Implementation relied on a multilevel governance architecture linking provincial ministries, regional municipalities such as Peel Regional Municipality, York Region, and Durham Region, and single-tier cities including Toronto, Mississauga, and Brampton. The Act designated roles for provincial ministries and agencies including Ministry of Transportation (Ontario), Ministry of Infrastructure (Ontario), and Metrolinx to align capital programs with growth directives. Municipalities were required to amend official plans, zoning bylaws, and development charges regimes to conform with provincial growth plans, coordinating with bodies like the Ontario Municipal Board prior to its reform and successor institutions such as the Local Planning Appeal Tribunal.
Funding and delivery mechanisms involved partnerships with crown corporations like Infrastructure Ontario and transit authorities including GO Transit, along with financial tools used by Ontario Financing Authority. Implementation programs featured corridor planning for projects like the Yonge Street transit corridor and intensified urban nodes in city centres such as Hamilton and Oshawa.
Proponents argued the Act enabled integrated planning that supported transit investments by Metrolinx, preserved farmland in regions including the Niagara Escarpment, and helped channel growth into existing urban areas such as downtown Toronto and Kitchener.
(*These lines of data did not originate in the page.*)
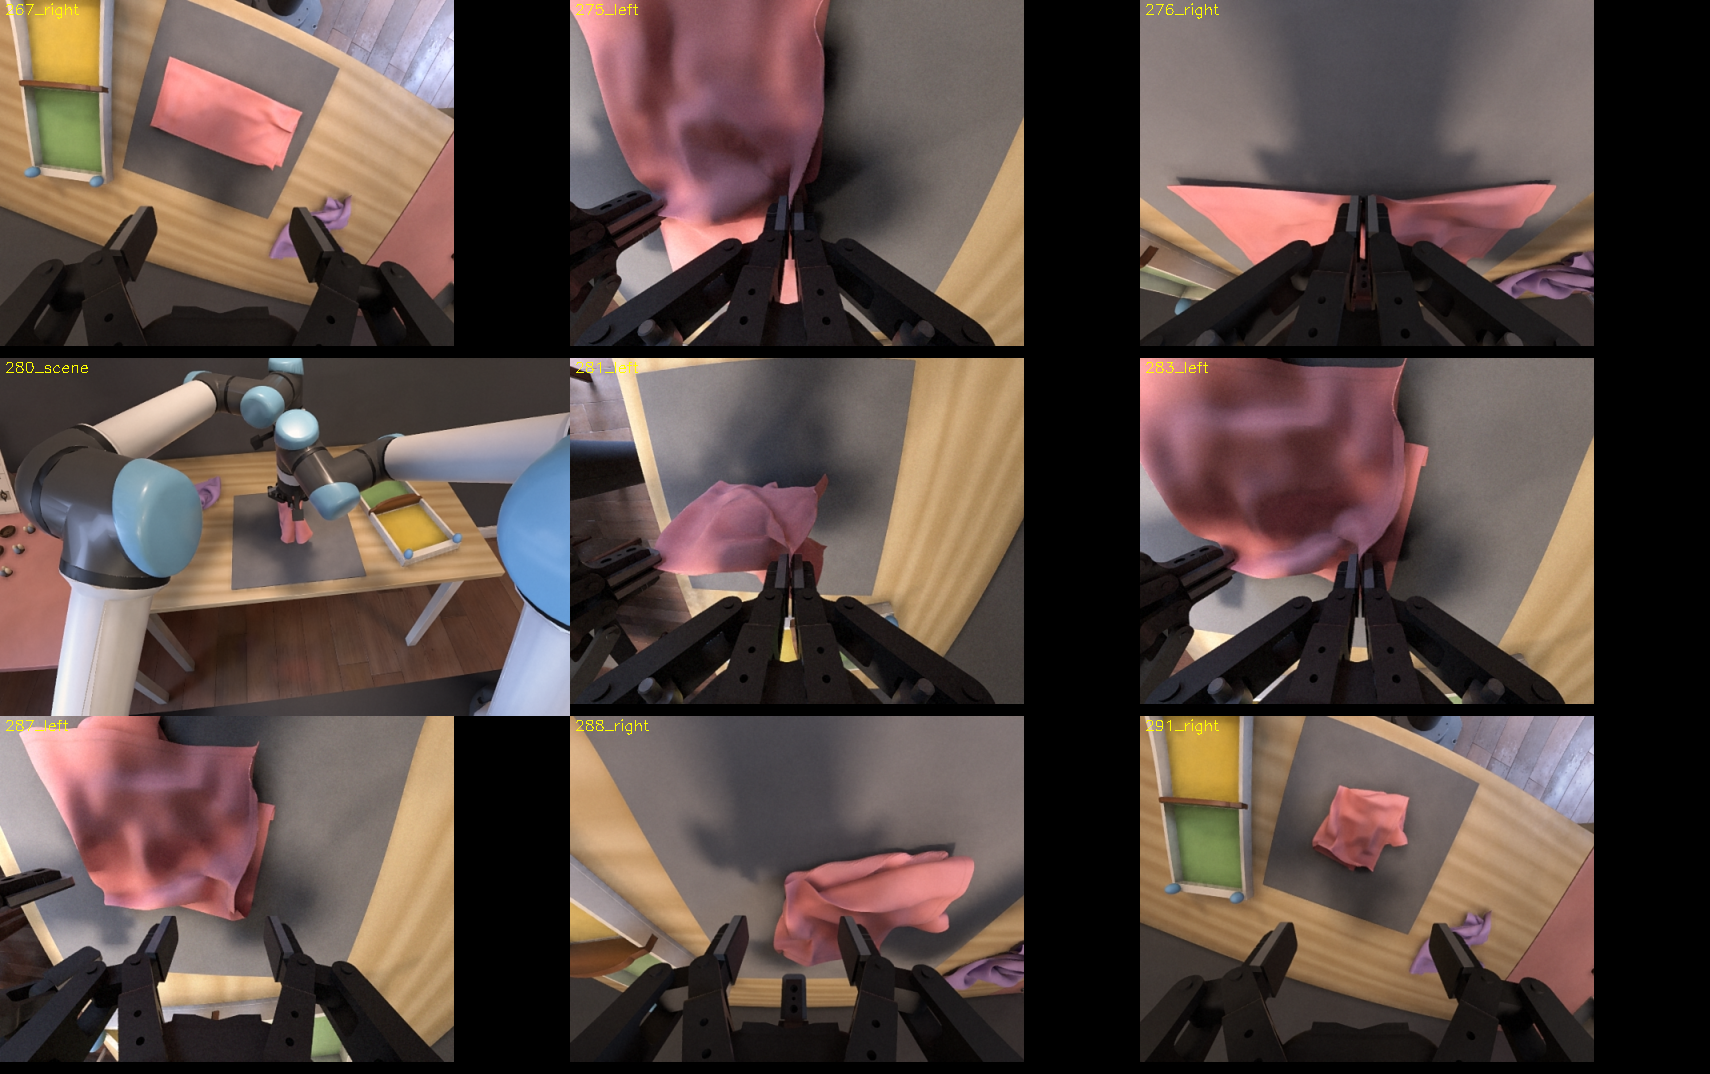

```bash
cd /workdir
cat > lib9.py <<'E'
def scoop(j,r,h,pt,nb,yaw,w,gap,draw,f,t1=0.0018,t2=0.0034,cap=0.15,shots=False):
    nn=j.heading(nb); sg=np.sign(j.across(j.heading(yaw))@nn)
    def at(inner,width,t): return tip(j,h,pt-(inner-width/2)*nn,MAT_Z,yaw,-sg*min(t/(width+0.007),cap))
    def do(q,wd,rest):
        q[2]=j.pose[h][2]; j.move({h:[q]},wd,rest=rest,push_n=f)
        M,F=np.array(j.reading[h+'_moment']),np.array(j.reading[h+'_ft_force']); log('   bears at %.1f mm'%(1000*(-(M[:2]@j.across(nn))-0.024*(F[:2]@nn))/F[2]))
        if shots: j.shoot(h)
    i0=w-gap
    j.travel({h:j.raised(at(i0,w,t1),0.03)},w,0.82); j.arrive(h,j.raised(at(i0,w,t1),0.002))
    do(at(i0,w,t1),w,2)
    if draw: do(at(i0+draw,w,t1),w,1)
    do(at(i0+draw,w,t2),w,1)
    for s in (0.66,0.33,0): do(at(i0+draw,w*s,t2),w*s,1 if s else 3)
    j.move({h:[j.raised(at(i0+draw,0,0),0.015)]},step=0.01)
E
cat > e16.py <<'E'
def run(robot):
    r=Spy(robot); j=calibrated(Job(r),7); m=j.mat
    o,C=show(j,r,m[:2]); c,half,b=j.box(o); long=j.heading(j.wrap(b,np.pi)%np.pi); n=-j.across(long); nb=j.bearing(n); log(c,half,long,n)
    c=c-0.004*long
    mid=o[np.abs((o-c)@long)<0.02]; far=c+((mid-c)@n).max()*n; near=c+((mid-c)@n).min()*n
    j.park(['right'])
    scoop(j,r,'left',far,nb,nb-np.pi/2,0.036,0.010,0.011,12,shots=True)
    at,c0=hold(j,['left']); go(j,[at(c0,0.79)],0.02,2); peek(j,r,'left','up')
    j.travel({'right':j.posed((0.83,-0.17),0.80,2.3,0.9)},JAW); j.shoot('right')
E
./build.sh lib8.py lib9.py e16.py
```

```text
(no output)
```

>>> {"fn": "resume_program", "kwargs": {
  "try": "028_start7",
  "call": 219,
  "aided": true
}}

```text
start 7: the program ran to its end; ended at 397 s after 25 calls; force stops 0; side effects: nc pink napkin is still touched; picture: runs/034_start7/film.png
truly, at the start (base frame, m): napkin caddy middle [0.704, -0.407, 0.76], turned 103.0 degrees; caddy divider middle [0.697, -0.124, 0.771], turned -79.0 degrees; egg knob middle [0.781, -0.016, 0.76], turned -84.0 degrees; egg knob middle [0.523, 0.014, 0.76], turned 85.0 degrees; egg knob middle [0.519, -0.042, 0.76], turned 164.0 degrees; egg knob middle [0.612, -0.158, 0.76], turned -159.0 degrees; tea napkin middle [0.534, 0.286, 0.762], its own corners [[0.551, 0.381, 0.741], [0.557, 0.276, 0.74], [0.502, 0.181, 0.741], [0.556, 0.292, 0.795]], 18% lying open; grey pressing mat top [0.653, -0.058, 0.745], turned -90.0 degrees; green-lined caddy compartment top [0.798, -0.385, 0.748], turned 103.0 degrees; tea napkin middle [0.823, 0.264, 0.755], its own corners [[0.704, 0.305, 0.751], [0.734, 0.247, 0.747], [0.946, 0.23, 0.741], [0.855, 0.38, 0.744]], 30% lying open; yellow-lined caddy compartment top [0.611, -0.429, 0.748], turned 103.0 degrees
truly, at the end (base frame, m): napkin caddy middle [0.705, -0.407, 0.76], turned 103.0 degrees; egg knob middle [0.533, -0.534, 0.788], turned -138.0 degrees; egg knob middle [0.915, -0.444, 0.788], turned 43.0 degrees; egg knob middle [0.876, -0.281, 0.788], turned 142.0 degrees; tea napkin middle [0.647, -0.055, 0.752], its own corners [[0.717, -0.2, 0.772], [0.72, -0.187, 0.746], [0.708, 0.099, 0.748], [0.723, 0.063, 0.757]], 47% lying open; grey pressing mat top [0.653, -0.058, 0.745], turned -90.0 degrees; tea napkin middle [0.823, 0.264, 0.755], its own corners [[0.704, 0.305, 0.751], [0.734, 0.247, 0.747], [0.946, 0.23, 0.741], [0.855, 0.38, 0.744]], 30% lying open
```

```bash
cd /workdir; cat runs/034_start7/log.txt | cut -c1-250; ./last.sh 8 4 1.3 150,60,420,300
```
Supportive analyses from the Canadian Urban Institute and planning faculties at York University highlighted benefits in coordinating infrastructure sequencing.
Critics included local councils in Simcoe County and developers represented by the Building Industry and Land Development Association, who contended that mandated intensification targets constrained housing supply in suburbs like Milton and Vaughan and elevated land costs. Environmental organizations such as Greenpeace Canada and Environmental Defence (Canada) praised protection measures but called for stronger enforcement. Legal challenges and municipal appeals invoked provisions of the Planning Act (Ontario) and triggered debates in the Ontario Superior Court of Justice over provincial-municipal authority. Academic critiques from scholars at McMaster University and University of Waterloo questioned forecast assumptions supplied by agencies like the Ontario Growth Secretariat.
Since enactment, the Act has been operationalized through successive growth plans, notable revisions to the Growth Plan for the Greater Golden Horseshoe, and amendments to complementary statutes such as the Greenbelt Act, 2005. Institutional reforms affecting appeal processes—dissolution of the Ontario Municipal Board and establishment of new tribunals—altered dispute resolution under the Act. Successive premiers, including Kathleen Wynne and Doug Ford, oversaw policy adjustments and reviews that led to changes in intensification metrics and provincially-driven infrastructure priorities like the SmartTrack proposal and regional rapid transit expansions spearheaded by Metrolinx.
Ongoing developments include municipal implementation cycles across census periods defined by Statistics Canada, legal interpretations emerging from provincial tribunals and courts, and planning research at institutions like the Neptis Foundation and Pembina Institute. The Act remains a central statute shaping land use, transportation, and infrastructure decisions in Ontario.